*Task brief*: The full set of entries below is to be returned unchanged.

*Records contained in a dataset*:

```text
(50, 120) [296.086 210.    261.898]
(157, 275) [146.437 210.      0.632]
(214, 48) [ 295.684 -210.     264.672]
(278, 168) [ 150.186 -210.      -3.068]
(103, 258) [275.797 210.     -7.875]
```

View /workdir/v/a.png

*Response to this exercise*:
```text
(50, 120) [296.086 210.    261.898]
(157, 275) [146.437 210.      0.632]
(214, 48) [ 295.684 -210.     264.672]
(278, 168) [ 150.186 -210.      -3.068]
(103, 258) [275.797 210.     -7.875]
```

View /workdir/v/a.png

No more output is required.